B. Vertical Structure
• The atmosphere can be stratified by a number of characteristics…pressure, temperature, density, composition and/or electrical properties.
1. Density
• As altitude within the atmosphere increases, density decreases.• This is due to the compressibility of atmospheric gases and the mass of the overlying atmosphere
2. Pressure
• At sea level, the atmosphere exerts a pressure of–14.7 psi (pounds/in2)–1013 mb
• As altitude within the atmosphere increases, air pressure decreases…but not at a constant rate.• Pressure falls rapidly near Earth’s surface, but more slowly higher up in the atmosphere.
• Even though pressure and density are closely related, meteorologists reference pressure rather than density due to its ease in measuring.
3. Temperature
• Because air movement is greatly influenced by temperature (and its rate of change), scientists frequently describe the layers of the atmosphere based on changes in temperature
a. The Troposphere
• The lowest of the four temperature based layers of the atmosphere.• Tropos: turn…named based on the turbulent nature of this layer in which overturning frequently occurs.
• In the troposphere, temperature decreases with an increase in altitude.• It is heated by the energy reradiated by the surface of the Earth
• The troposphere is where most of the weather events occur.• It is the shallowest layer, but contains 90% of the mass
• The depth ranges from 8 to 20 km with an average of ~15 km.• It is thicker over the tropics than the polar regions and thicker in the summer than in the winter
b.
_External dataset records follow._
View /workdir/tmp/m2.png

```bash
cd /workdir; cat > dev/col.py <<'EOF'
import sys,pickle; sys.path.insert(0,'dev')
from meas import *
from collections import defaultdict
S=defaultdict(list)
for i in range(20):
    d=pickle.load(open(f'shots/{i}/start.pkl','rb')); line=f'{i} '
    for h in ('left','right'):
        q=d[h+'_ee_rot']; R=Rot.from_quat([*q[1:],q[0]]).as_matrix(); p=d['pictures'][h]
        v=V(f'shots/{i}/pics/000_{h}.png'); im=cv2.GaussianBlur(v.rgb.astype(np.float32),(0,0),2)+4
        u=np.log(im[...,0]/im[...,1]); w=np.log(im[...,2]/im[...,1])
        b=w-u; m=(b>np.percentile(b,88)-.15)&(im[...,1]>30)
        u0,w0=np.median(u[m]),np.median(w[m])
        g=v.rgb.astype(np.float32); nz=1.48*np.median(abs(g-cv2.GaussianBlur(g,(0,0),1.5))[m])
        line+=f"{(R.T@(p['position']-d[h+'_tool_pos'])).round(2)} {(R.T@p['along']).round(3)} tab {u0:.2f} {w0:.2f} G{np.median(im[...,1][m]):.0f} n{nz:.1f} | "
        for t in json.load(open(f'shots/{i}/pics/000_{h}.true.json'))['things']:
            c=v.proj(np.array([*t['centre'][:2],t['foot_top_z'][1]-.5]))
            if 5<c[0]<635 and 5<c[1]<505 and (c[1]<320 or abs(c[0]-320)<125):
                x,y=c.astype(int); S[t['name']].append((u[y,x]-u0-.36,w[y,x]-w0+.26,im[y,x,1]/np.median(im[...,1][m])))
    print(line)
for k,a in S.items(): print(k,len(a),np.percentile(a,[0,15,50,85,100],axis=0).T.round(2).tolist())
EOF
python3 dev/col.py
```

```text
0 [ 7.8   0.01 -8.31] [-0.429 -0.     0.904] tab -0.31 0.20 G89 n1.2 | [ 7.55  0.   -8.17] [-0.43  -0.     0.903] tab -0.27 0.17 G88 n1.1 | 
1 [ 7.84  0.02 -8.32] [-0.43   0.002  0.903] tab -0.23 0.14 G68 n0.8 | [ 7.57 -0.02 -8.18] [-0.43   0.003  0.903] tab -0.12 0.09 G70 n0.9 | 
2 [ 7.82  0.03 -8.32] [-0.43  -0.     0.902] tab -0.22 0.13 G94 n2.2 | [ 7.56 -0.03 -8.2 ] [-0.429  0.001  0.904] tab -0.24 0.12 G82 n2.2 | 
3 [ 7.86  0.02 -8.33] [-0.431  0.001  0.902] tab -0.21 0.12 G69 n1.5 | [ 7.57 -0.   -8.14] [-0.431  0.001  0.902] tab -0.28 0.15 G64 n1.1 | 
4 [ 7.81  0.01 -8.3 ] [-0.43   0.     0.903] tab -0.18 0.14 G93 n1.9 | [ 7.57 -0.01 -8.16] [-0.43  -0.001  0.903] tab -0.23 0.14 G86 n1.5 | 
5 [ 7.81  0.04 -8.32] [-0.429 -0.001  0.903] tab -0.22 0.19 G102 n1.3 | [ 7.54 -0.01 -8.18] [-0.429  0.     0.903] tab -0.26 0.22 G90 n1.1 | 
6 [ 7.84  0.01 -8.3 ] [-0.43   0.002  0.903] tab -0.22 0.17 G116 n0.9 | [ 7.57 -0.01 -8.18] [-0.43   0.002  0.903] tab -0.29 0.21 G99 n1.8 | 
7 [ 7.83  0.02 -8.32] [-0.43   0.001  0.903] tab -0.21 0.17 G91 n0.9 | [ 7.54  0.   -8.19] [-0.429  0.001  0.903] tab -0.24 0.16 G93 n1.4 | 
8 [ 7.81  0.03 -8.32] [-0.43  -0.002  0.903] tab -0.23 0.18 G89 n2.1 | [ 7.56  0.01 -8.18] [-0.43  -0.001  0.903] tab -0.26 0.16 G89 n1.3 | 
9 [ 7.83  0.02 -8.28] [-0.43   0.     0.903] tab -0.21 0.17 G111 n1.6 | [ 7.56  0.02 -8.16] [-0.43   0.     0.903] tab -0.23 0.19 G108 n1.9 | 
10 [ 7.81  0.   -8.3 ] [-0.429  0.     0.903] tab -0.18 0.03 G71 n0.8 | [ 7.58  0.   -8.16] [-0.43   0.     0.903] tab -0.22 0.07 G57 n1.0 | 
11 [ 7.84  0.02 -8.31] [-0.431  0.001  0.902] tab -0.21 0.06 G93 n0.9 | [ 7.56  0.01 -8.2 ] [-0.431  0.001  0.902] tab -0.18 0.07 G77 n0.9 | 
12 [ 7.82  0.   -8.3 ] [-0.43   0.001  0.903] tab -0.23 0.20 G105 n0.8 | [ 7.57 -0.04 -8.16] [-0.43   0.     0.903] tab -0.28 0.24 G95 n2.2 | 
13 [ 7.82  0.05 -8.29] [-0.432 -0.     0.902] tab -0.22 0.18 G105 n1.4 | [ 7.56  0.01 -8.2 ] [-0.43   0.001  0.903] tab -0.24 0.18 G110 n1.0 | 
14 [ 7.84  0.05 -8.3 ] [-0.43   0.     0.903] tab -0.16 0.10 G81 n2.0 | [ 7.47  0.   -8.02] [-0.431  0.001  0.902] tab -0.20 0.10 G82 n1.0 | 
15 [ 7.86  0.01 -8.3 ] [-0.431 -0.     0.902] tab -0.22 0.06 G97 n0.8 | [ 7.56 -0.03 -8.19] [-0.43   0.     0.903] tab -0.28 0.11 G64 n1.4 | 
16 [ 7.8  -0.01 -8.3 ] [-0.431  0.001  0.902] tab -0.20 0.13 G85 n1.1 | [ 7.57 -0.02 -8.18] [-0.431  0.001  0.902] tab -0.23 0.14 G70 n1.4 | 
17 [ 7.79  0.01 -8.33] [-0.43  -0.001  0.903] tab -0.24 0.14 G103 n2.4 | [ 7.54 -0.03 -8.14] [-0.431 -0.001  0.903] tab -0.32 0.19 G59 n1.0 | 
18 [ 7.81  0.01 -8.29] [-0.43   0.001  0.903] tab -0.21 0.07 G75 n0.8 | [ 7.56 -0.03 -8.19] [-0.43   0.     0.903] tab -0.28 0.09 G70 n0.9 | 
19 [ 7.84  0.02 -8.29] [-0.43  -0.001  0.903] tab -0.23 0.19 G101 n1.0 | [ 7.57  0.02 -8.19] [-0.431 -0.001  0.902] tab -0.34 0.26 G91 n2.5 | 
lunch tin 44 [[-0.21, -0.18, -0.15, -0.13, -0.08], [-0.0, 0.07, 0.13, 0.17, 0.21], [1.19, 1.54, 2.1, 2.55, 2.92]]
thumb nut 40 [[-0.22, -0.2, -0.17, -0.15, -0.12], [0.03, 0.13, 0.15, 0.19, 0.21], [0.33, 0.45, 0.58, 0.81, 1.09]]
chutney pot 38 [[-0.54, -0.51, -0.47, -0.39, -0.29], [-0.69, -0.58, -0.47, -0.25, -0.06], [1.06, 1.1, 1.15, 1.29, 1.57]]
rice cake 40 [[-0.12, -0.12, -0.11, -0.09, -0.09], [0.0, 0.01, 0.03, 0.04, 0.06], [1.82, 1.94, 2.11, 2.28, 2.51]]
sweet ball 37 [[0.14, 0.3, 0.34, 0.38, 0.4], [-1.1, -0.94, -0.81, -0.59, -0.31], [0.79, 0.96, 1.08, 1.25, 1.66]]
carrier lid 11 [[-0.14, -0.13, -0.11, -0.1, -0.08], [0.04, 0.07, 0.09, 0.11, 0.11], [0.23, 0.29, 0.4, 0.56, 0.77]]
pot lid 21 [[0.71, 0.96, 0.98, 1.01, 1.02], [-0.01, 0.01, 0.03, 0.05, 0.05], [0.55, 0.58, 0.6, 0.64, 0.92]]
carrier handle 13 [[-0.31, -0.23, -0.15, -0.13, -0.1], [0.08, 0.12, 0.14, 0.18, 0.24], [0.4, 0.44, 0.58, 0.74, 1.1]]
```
The Stratosphere
• Strato: layer• Very little weather occurs here other than some of the stronger thunderstorms• Here, temperature increases as altitude increases
• Heating occurs in the upper stratosphere due to the absorption of UV radiation by the ozone layer and in the lower stratosphere by the energy radiated by Earth’s surface
• The stratosphere contains ~19.9% of the total mass of the atmosphere• The ozone layer is found in the stratosphere (20 – 30 km above Earth)
• The stratosphere has very little water vapor; the decreasing temperature prohibits the vertical movement that creates clouds, so there are few clouds in this layer
• Because of the lack of precipitation in this layer, particulates can remain here for many months. In addition, the strong stratospheric winds distribute these particulates across the globe – greatly impacting global temperatures.
c. The Mesosphere
• The mesosphere extends up to ~80 km above sea level.• Here, temperature decreases as altitude increases
d. The Thermosphere• Here, temperatures increase to values in excess of 1500ºC. Even though these values are high, they do not represent a corresponding heat value. The molecules of air are too spread out to have many effective collisions.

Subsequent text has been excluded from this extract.